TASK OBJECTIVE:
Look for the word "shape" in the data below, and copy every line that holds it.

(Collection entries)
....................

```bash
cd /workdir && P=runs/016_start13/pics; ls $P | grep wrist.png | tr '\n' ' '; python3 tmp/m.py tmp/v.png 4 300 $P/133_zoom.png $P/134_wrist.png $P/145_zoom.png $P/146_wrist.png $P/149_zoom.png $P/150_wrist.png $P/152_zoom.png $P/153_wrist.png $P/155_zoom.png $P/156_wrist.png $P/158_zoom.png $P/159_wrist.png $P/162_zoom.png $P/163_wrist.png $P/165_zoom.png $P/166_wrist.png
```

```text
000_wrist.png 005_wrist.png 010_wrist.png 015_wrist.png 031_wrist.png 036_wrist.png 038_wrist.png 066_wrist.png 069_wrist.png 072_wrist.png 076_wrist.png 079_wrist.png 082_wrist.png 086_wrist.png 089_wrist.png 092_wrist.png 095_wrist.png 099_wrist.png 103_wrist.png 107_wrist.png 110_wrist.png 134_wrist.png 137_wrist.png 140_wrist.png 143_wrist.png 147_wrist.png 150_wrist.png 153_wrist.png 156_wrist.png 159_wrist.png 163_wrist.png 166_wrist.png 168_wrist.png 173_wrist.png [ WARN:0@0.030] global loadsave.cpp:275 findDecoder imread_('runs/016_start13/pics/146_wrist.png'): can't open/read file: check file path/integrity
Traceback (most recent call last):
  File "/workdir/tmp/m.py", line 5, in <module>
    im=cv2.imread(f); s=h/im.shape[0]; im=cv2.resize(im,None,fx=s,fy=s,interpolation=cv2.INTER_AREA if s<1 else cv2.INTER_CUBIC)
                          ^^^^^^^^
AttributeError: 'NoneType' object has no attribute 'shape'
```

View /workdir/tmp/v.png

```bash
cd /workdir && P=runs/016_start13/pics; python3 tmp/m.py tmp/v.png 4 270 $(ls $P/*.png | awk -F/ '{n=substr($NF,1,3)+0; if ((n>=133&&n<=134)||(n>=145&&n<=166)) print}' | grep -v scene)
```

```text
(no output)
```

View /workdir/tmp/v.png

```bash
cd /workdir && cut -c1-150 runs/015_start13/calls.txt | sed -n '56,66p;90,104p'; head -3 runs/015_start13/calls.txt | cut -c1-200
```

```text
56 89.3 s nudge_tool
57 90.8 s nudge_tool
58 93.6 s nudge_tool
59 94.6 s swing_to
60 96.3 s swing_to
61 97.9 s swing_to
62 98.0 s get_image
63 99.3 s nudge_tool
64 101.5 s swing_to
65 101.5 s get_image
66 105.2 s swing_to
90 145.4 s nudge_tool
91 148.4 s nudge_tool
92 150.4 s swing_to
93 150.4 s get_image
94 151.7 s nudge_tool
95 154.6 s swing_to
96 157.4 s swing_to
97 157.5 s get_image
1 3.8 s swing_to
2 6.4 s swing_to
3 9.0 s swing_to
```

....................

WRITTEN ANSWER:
    im=cv2.imread(f); s=h/im.shape[0]; im=cv2.resize(im,None,fx=s,fy=s,interpolation=cv2.INTER_AREA if s<1 else cv2.INTER_CUBIC)
AttributeError: 'NoneType' object has no attribute 'shape'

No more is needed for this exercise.